Suppose y''-4y=xe^{2x}.
Solution of the homogenous equation is $y_H(x) = C_{1} e^{2x} + C_{2} e^{-2}$, after solving the characteristic equation with the guess $y=e^{rx}$.
Now my instructor insists that the one solution is either
$y(x) = Ax^{2} e^{2x} + Bxe^{2x}$
or
$y(x) = Ax^{2}e^{2x} + Bxe^{2x}+Ce^{2x}$
...and then I get the solution $y(x) = y_{H}(x) +\frac{1}{8}x^{2}e^{2x}-\frac{1}{16}xe^{2x}$
but I cannot understand the choices. Why do just the forms work? I have tried many different forms there and get lost/wasted a lot time -- and my instructor just says that it is a "guess" and smiles. How can I find the one solution without guessing?
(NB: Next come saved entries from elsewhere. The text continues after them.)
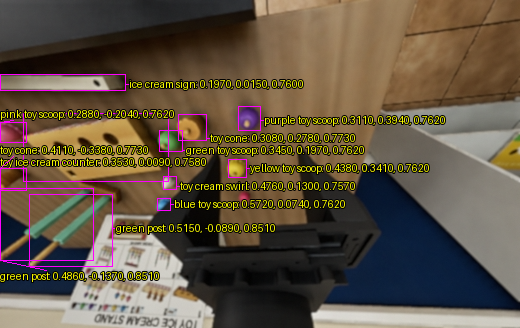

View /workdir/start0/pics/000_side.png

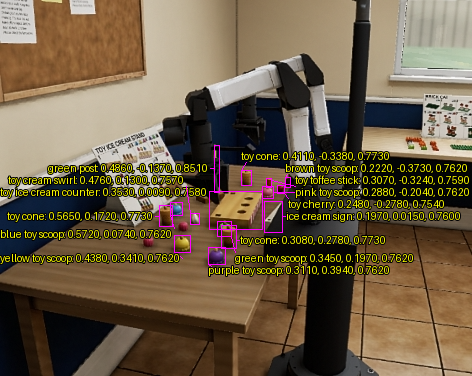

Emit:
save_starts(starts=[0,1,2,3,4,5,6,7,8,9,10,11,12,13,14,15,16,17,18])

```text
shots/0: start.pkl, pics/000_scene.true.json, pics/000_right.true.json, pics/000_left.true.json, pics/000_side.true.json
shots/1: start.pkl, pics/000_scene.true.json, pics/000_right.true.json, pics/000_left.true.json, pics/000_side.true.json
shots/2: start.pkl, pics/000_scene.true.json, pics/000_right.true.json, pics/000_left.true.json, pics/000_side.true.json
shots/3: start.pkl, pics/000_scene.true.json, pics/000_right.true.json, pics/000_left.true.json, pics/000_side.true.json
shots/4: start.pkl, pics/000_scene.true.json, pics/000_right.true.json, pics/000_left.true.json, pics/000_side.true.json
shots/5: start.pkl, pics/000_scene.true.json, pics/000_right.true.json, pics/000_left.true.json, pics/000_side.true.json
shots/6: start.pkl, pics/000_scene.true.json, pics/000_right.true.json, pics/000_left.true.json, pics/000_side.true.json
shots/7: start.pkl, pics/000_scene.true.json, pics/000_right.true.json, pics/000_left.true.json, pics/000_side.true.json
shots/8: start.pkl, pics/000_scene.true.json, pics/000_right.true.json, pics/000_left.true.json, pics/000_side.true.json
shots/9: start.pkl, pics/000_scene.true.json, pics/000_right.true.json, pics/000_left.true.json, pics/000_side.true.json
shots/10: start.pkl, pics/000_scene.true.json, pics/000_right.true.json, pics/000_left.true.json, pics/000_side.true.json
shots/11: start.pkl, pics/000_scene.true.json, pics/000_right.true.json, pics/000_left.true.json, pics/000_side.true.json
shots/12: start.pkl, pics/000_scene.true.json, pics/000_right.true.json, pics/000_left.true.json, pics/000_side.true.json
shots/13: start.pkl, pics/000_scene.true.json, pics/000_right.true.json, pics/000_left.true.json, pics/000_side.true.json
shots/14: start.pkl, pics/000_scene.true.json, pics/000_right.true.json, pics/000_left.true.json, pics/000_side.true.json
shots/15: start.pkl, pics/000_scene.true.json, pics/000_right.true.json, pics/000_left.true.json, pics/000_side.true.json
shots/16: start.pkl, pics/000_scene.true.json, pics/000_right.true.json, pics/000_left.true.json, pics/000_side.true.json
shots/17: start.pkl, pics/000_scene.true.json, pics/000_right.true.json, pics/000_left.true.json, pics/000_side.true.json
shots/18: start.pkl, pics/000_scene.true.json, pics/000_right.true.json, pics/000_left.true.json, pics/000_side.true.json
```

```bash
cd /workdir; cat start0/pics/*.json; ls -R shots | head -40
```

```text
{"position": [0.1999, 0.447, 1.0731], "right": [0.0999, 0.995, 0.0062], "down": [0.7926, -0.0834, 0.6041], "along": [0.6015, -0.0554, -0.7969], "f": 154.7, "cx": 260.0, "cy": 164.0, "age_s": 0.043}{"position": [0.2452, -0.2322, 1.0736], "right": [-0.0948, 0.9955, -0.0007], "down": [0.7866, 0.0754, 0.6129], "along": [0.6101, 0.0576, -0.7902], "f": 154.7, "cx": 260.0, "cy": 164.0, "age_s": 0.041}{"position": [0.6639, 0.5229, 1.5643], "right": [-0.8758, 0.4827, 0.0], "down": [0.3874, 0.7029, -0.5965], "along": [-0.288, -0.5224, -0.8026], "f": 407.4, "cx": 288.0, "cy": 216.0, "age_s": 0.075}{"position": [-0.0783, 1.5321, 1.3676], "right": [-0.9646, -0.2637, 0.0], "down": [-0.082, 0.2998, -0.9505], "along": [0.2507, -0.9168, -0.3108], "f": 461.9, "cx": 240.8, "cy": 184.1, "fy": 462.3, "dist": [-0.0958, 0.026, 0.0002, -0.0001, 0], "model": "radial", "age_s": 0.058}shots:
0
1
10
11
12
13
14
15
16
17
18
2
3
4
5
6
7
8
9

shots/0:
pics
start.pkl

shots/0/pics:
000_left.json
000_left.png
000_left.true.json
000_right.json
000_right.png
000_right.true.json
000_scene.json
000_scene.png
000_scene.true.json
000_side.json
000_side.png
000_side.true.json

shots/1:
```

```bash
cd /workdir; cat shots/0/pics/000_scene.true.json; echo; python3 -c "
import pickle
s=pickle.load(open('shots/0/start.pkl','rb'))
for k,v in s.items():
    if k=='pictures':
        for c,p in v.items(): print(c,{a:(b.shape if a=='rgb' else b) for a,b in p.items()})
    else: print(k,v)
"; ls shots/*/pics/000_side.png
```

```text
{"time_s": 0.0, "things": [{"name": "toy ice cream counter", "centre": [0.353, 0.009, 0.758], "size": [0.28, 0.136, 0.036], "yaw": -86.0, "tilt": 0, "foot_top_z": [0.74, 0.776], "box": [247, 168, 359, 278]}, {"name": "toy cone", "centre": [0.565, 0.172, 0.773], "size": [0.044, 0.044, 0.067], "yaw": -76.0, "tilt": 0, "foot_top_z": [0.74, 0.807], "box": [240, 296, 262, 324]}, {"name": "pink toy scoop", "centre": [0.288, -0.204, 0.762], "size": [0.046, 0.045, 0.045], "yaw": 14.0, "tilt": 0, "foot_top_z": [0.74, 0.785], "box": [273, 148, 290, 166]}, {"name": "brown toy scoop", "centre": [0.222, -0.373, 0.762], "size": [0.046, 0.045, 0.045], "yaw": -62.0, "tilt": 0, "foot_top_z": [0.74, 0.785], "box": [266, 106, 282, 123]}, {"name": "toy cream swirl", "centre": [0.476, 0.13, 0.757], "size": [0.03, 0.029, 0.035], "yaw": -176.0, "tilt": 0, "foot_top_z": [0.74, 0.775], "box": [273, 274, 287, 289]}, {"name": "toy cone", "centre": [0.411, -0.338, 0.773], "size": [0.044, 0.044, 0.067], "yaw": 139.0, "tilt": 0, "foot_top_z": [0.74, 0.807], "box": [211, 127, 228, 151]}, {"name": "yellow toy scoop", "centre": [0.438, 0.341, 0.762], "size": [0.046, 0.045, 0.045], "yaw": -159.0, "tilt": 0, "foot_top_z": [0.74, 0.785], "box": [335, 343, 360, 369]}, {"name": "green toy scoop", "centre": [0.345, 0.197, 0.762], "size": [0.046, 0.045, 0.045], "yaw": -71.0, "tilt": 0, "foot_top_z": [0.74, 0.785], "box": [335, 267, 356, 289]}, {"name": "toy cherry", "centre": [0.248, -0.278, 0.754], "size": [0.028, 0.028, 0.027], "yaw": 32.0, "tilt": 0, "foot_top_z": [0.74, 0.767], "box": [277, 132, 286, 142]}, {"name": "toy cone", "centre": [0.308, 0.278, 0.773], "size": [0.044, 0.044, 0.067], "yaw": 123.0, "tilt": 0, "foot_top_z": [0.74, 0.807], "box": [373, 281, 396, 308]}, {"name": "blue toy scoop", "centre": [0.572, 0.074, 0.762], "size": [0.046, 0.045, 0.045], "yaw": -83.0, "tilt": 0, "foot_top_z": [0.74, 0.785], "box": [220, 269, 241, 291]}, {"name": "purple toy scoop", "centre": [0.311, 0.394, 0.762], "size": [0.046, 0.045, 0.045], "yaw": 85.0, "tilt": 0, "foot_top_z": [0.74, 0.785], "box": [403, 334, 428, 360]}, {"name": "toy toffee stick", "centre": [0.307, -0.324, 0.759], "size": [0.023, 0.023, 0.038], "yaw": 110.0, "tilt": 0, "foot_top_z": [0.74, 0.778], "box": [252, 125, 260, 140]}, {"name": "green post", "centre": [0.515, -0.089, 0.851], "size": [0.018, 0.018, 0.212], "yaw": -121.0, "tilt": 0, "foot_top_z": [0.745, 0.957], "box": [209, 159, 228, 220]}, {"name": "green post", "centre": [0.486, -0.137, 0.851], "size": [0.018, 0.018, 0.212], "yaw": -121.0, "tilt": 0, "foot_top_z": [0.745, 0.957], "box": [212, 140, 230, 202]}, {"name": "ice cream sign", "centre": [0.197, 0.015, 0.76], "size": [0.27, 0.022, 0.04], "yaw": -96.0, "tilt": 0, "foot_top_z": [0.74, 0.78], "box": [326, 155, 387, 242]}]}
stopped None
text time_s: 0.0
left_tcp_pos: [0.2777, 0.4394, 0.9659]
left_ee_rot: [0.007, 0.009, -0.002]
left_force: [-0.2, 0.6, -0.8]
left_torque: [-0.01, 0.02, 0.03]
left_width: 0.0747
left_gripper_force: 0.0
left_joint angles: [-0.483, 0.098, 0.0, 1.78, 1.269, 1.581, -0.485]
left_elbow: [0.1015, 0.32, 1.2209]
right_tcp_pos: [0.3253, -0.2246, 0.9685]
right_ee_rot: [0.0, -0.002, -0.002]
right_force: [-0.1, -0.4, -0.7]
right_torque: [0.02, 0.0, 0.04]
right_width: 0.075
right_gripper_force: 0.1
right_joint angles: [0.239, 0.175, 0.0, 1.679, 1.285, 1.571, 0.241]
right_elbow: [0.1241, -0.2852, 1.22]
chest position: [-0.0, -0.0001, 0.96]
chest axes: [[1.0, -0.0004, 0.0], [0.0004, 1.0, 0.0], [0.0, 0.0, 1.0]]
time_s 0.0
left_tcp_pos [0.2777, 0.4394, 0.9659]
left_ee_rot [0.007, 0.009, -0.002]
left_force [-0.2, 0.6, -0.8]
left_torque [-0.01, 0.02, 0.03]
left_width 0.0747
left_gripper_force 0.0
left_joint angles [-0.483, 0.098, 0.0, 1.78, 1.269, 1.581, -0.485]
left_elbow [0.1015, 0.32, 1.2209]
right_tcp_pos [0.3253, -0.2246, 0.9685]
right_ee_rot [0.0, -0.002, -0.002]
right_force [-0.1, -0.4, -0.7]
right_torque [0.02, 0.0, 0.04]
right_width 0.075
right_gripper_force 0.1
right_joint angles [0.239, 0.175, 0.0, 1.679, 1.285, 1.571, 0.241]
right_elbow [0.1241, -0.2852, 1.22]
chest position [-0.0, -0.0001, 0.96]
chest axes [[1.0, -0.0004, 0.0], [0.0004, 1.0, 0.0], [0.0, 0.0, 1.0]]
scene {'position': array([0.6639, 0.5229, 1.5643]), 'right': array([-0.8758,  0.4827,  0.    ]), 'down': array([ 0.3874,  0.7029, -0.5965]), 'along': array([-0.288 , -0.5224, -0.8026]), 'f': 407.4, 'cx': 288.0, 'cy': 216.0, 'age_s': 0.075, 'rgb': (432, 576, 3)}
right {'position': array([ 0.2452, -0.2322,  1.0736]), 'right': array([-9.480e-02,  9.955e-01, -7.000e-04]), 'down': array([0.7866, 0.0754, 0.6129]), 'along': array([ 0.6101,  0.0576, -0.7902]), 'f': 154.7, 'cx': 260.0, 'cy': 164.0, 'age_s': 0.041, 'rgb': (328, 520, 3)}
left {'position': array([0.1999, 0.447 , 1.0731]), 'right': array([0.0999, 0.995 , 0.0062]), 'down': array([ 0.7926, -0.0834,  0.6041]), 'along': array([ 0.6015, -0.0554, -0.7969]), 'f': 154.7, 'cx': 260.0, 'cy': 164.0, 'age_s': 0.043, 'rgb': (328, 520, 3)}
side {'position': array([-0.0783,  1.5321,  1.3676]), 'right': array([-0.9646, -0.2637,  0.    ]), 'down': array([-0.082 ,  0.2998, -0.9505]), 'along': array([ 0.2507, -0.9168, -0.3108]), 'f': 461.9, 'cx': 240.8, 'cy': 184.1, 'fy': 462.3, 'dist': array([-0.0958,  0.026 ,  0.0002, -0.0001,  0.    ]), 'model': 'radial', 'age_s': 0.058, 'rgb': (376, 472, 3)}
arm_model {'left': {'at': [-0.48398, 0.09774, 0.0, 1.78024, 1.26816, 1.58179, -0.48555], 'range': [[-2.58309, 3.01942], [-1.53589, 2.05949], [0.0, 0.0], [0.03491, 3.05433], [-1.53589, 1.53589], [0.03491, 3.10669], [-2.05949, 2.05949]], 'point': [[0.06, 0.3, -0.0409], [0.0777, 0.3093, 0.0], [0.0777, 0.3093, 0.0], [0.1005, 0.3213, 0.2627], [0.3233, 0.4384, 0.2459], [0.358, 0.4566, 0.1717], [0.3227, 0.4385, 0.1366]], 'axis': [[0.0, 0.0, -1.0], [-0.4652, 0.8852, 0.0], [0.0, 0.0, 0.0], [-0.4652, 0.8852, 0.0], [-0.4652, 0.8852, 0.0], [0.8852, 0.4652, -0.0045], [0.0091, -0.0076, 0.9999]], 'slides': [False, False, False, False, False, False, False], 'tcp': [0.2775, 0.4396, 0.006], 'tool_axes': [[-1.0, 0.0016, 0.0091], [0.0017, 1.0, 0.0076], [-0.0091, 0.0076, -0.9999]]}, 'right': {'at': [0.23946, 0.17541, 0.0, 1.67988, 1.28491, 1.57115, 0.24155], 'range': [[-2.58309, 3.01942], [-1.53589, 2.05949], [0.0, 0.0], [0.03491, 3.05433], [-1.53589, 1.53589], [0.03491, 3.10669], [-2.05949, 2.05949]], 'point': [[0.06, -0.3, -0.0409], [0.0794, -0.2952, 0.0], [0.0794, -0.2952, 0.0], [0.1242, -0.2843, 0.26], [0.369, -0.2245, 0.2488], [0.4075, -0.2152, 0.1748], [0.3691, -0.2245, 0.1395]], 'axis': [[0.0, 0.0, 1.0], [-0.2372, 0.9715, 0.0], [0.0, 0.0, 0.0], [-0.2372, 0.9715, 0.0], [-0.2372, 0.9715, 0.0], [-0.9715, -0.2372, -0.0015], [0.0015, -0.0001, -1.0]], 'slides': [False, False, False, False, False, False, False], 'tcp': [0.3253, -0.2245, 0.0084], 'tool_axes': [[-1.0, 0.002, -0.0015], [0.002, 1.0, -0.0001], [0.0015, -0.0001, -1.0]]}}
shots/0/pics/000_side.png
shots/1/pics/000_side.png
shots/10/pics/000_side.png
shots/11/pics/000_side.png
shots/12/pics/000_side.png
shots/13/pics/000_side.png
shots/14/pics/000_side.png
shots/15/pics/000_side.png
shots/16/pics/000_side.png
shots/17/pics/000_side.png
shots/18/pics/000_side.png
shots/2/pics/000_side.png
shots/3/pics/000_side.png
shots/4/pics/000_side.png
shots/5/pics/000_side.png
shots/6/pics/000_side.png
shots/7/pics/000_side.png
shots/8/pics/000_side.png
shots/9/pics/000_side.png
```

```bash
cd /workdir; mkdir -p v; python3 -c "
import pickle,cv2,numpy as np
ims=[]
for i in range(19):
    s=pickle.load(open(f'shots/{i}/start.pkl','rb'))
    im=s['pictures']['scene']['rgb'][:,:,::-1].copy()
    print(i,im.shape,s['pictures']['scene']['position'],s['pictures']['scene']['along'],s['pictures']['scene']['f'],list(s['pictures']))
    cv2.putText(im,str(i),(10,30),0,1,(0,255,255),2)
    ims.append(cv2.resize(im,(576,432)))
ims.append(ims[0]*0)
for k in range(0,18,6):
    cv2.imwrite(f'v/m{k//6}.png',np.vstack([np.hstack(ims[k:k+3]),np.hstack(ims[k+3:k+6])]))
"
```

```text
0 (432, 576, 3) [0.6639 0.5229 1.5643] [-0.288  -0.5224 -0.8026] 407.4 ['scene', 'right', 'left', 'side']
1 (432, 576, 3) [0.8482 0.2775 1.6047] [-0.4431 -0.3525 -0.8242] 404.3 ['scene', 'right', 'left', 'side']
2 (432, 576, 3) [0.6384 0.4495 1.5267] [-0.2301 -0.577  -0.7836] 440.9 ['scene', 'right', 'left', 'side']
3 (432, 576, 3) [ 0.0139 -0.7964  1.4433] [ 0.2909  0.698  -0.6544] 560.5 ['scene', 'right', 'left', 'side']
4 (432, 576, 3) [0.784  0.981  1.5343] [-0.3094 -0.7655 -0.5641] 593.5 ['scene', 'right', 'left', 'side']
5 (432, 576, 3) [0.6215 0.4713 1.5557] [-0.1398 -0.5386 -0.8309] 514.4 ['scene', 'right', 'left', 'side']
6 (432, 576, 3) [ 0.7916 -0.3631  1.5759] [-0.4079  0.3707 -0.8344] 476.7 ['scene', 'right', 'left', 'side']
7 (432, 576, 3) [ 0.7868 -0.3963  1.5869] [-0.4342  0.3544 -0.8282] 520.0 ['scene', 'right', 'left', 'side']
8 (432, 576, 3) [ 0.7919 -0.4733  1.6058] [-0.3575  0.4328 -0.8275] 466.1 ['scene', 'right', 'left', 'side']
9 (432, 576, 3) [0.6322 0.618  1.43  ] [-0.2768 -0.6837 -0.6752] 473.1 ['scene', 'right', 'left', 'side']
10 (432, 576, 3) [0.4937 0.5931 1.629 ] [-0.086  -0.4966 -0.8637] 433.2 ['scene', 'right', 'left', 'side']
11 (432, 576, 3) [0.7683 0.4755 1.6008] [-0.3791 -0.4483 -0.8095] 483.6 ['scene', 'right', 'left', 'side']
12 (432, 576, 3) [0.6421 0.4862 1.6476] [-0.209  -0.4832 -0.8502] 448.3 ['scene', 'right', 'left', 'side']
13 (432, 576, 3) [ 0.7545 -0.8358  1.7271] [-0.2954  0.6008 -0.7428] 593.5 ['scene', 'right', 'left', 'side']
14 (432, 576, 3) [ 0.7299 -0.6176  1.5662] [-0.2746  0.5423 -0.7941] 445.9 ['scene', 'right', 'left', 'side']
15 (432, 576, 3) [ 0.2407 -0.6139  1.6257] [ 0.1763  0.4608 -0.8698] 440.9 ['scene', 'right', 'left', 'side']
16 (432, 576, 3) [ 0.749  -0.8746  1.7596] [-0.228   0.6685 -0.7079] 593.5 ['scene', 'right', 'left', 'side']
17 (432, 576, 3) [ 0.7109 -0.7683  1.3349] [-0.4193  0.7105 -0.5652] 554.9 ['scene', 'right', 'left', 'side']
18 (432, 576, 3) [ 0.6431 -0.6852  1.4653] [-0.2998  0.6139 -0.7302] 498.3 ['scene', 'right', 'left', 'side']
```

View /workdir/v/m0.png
For one solution, things such as $y(x)=e^{2x}$ or $y(x)=xe^{2x}$ work so I am a bit lost why the more complex form is "the solution" and why it provides all solutions.
For example, the case $y=e^{2x}$. We get y'=2e^{2x} and y''=4e^{2x} so
y''-4y = 4e^{2x} - 4 e^{2x} = 0
so $RHS = xe^{2x} = 0$ so $x=0$, a solution?! If not why? Ok it is naive, it does not contain all cases but how can I know that some form contains all?